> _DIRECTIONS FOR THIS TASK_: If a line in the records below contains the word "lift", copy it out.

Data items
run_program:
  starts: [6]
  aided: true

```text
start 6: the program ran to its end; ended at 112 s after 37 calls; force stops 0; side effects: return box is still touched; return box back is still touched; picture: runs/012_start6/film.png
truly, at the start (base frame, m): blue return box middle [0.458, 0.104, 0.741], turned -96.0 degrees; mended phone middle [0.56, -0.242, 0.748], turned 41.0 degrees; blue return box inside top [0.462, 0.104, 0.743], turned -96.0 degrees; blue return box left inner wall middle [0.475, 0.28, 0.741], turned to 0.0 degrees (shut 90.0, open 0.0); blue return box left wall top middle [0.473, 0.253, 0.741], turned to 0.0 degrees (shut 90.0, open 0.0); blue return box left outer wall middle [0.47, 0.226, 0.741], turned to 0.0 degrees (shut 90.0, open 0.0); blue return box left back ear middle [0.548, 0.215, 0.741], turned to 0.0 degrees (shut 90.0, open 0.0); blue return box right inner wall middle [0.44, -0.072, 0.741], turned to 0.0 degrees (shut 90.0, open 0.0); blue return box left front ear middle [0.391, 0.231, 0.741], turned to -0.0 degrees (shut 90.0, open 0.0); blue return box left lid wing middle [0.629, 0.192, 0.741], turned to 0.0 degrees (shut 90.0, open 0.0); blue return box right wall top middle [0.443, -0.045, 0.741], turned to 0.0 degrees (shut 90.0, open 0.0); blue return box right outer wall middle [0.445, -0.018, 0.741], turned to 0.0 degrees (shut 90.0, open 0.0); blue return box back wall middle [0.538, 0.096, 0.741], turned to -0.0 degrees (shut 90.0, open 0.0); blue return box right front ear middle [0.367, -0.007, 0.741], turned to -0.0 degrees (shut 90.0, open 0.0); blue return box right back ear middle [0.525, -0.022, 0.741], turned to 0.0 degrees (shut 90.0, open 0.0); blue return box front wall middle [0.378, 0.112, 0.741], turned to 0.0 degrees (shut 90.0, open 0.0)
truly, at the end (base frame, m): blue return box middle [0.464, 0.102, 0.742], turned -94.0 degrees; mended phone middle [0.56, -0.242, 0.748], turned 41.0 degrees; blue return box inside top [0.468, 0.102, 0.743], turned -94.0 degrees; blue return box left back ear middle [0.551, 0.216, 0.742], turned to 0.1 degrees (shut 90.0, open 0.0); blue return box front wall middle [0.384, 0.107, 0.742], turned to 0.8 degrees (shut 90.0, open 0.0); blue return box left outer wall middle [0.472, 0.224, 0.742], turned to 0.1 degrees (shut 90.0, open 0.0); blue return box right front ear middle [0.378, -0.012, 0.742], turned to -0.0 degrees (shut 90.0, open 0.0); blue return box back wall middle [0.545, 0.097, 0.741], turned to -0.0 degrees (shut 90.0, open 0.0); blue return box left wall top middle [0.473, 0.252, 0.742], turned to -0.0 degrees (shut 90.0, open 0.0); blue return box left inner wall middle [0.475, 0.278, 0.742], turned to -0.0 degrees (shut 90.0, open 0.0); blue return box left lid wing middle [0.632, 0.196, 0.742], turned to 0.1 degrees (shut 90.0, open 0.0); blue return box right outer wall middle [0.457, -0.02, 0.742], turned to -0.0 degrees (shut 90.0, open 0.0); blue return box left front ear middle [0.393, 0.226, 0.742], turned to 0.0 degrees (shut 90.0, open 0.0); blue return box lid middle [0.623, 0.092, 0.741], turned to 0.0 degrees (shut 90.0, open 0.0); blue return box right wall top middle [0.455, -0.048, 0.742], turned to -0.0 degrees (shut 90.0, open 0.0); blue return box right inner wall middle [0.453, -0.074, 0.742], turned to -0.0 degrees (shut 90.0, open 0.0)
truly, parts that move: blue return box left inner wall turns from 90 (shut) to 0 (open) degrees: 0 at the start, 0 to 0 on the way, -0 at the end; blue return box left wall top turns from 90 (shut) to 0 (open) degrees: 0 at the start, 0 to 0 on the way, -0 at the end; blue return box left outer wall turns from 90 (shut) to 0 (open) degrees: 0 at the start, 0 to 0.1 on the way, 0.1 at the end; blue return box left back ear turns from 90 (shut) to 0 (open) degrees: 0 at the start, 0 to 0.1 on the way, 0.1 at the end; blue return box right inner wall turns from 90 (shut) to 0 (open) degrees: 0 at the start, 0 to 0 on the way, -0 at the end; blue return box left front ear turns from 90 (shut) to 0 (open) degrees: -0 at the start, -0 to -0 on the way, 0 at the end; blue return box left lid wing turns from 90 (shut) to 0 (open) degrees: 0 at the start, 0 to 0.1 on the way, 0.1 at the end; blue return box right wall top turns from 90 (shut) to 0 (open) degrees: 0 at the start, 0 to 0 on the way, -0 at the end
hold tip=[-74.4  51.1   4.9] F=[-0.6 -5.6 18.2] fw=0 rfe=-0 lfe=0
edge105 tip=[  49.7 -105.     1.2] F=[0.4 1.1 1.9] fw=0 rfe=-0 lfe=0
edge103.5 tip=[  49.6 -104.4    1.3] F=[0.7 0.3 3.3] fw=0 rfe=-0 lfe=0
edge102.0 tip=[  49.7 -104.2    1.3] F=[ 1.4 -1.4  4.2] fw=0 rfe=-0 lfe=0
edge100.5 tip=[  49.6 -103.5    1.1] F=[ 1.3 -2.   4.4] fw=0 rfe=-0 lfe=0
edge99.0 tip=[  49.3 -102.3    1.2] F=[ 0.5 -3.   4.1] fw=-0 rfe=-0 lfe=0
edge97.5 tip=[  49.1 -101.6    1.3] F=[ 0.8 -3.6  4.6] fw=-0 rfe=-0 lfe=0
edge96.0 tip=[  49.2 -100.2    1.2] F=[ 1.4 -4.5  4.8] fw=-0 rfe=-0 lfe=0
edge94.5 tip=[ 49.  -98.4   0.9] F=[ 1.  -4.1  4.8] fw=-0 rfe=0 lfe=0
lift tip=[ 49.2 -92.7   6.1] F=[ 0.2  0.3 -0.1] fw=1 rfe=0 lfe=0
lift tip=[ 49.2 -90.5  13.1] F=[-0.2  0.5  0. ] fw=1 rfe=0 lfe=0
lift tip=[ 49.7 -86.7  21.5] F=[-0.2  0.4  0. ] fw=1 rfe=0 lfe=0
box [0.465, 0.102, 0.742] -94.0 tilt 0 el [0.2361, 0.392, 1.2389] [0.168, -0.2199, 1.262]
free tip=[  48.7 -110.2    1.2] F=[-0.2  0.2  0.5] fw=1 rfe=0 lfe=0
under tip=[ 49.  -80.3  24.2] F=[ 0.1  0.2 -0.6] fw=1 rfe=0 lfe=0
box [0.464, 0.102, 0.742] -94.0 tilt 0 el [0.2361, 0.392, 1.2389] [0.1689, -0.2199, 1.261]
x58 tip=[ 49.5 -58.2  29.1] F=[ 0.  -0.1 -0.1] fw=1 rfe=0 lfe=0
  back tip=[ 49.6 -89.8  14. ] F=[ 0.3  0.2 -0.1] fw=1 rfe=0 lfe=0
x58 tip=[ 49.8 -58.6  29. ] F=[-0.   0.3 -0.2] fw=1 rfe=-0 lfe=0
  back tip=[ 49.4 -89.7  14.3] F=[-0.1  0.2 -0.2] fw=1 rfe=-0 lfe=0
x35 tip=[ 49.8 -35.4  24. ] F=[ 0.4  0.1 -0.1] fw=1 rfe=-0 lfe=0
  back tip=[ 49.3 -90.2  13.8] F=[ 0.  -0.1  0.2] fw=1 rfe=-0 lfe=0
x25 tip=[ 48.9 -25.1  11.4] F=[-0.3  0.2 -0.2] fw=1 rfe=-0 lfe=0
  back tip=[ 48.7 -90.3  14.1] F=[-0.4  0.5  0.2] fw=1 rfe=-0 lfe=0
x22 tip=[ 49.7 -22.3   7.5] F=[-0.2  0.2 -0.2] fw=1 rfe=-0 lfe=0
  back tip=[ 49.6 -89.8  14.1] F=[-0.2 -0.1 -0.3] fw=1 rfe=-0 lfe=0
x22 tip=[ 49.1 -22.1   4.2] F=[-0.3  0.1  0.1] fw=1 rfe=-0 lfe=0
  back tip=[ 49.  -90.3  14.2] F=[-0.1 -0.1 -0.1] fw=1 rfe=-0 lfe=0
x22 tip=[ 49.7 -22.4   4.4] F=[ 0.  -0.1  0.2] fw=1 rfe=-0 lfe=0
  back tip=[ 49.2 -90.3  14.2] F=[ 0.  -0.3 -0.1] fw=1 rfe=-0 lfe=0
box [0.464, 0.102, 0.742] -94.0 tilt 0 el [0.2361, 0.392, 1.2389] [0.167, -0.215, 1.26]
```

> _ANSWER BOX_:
lift tip=[ 49.2 -92.7   6.1] F=[ 0.2  0.3 -0.1] fw=1 rfe=0 lfe=0
lift tip=[ 49.2 -90.5  13.1] F=[-0.2  0.5  0. ] fw=1 rfe=0 lfe=0
lift tip=[ 49.7 -86.7  21.5] F=[-0.2  0.4  0. ] fw=1 rfe=0 lfe=0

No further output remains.